Notably, gas tariffs for fertilizer companies operating on the MARI Petroleum Company network remain subsidized, leading to significant price disparities across different urea products. This discrepancy has enabled middlemen to garner excessive profits ranging between PKR 80 – 100 billion. Engro Fertilizers, in a move to support government efforts to aid farmers, has refrained from increasing the selling price of imported urea.

The recent price adjustments by FFBL and Engro Fertilizers are a consequence of the government’s decision to significantly raise gas input costs for fertilizer manufacturers on the SNGPL and SSGC networks. Feedstock gas prices for these manufacturers, which account for 60% of the total production capacity, have escalated from PKR 580/mmbtu ($2.08) to PKR 1,597/mmbtu ($5.72). Meanwhile, the remaining manufacturers on the Mari network, contributing to 40% of the total capacity, continue to benefit from the subsidized rate of PKR 580/mmbtu.

This discrepancy in gas prices has led to multiple urea rates in the market, causing price distortions.
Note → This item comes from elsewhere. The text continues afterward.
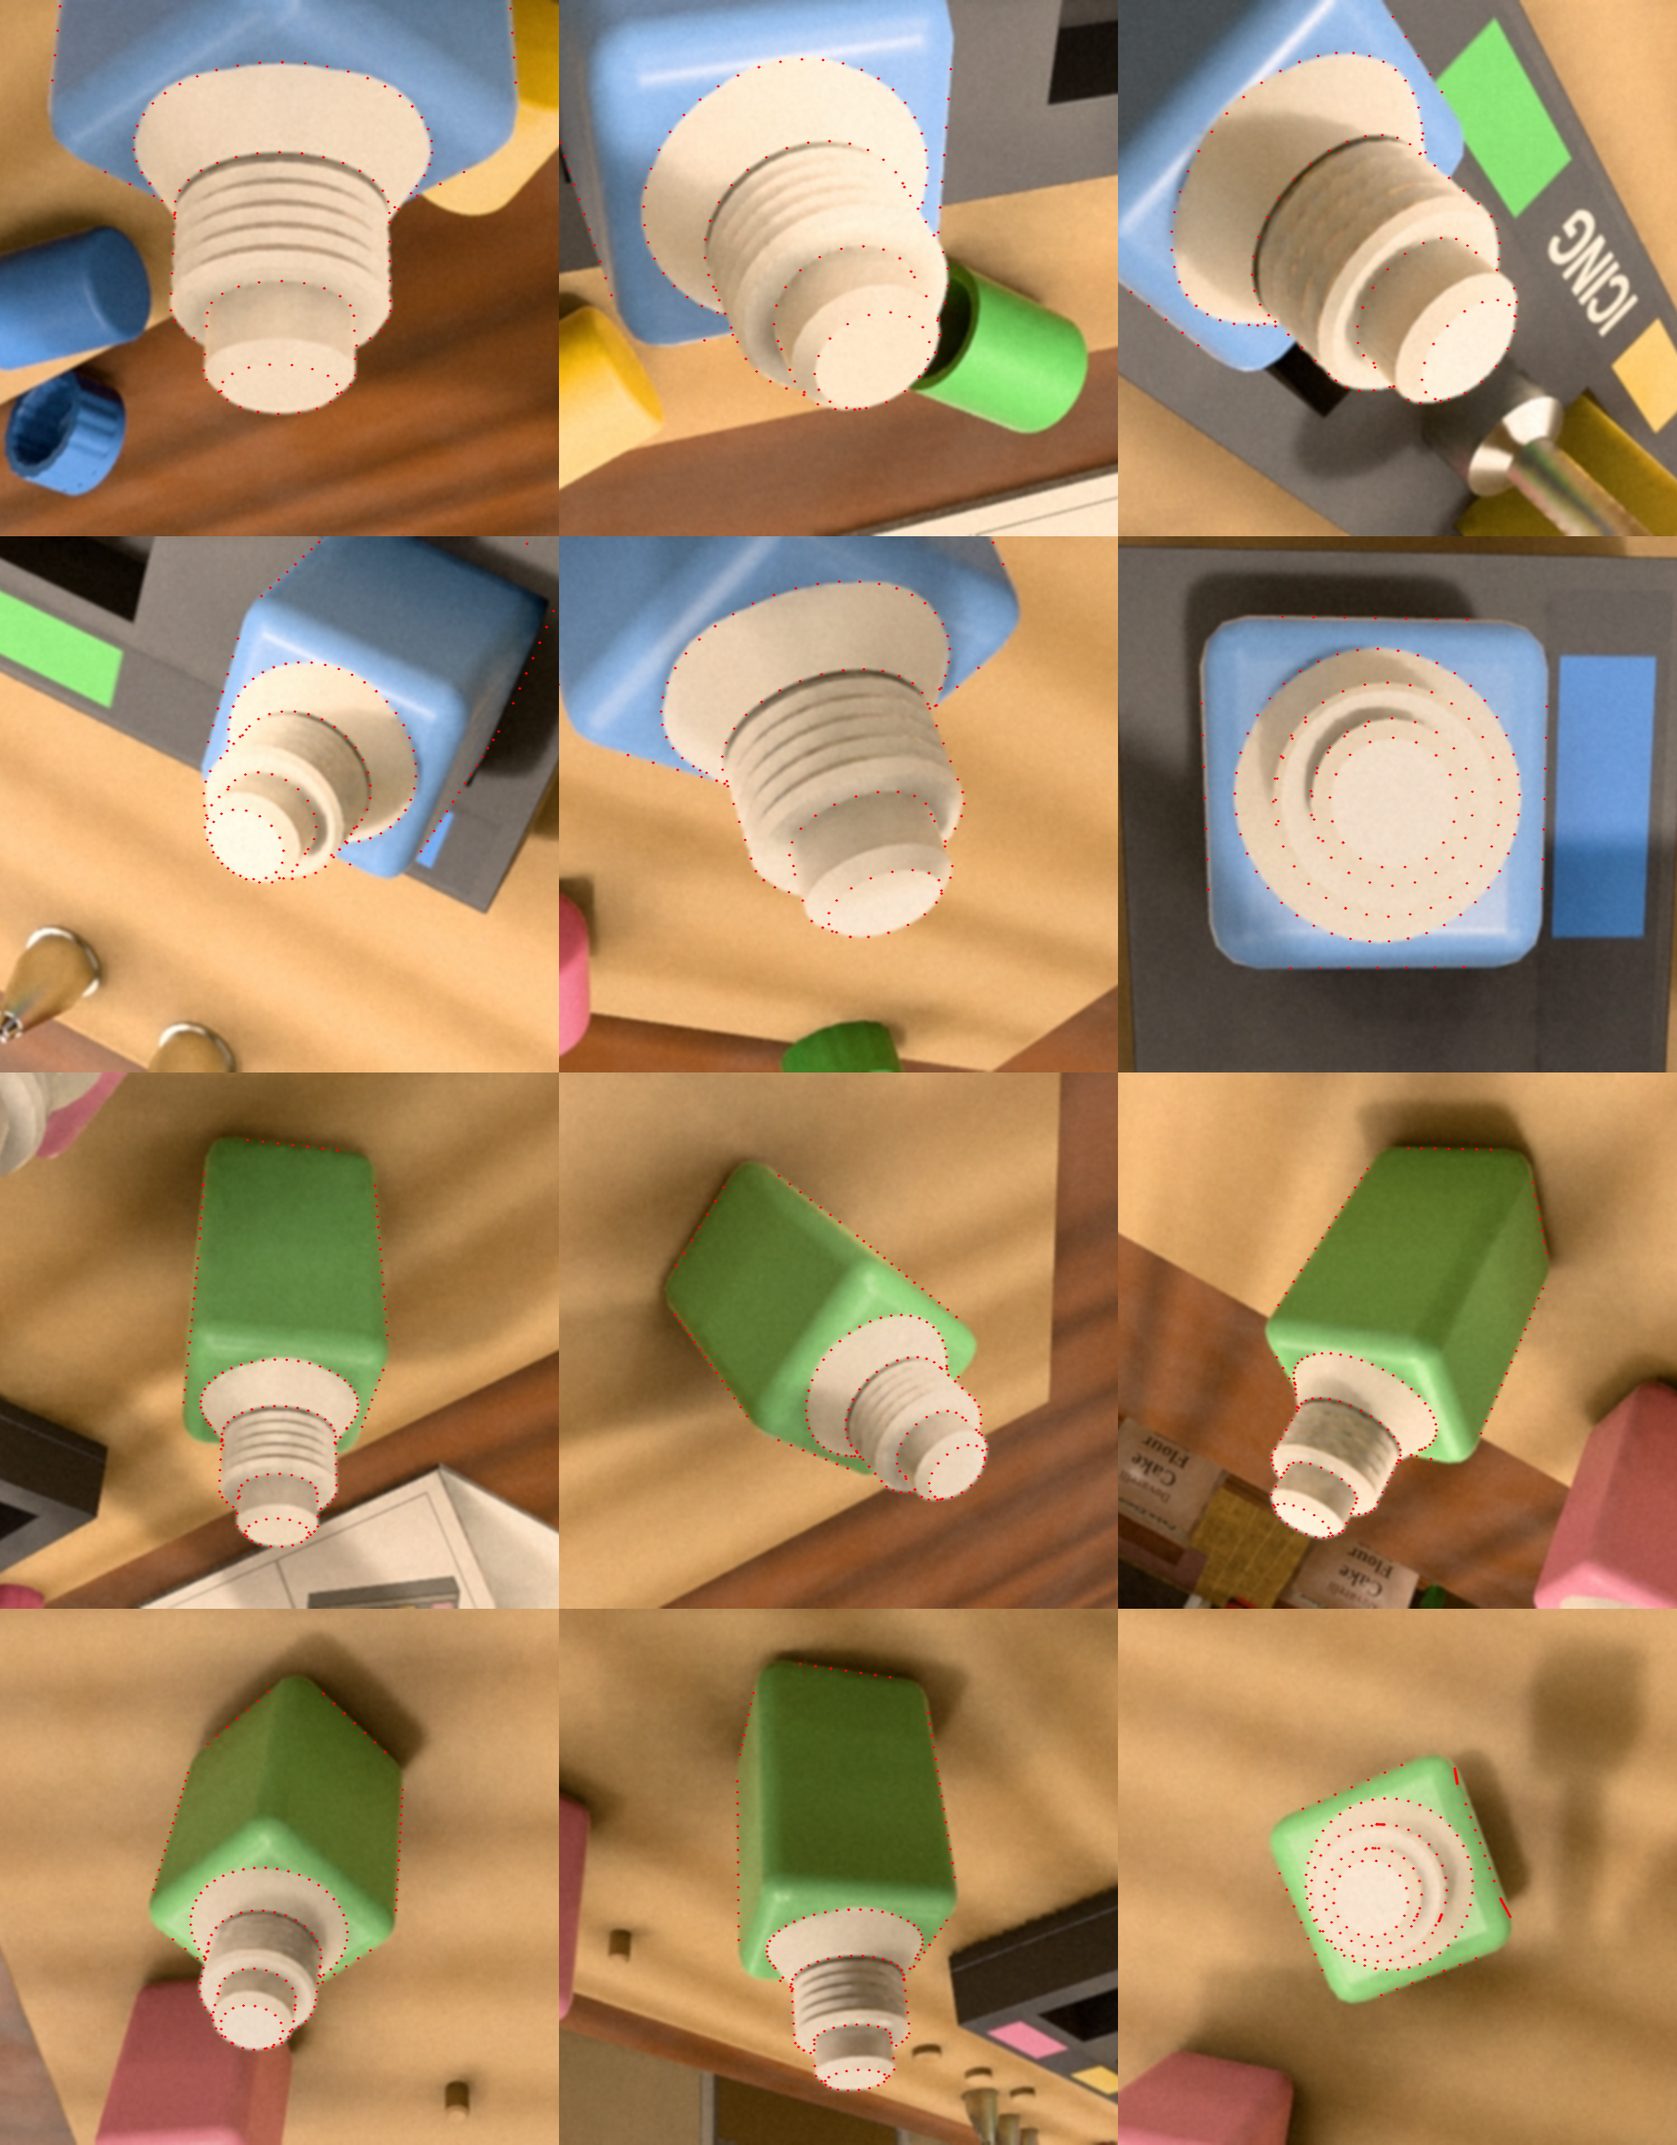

Current market reports indicate that the urea prices of FFBL, Engro Fertilizers, and Fauji Fertilizer Company Ltd now stand at PKR 5489/bag ($19.67), PKR 4647/bag ($16.65), and PKR 3,767/bag ($13.50) respectively.

Experts warn that the government’s failure to standardize gas prices for all fertilizer manufacturers could result in missed fiscal targets and continued instability in urea prices for farmers. This instability has created opportunities for middlemen to realize excessive profits. By aligning the Mari network prices with those of other networks, the government could potentially harness additional revenue to finance targeted agricultural projects, thereby stimulating economic activity within the sector.

An industry analyst explained that the government should “equalize gas rates for the whole industry; otherwise, it will create distortion and go against the IMF’s suggestion of eliminating subsidies.” The bold strategy to reform the fertilizer sector by eliminating current gas price discrimination among the fertilizer players is expected to stabilize the urea market for the benefit of the farmers, support the government’s economic agenda, and attract new investments in the fertilizer industry.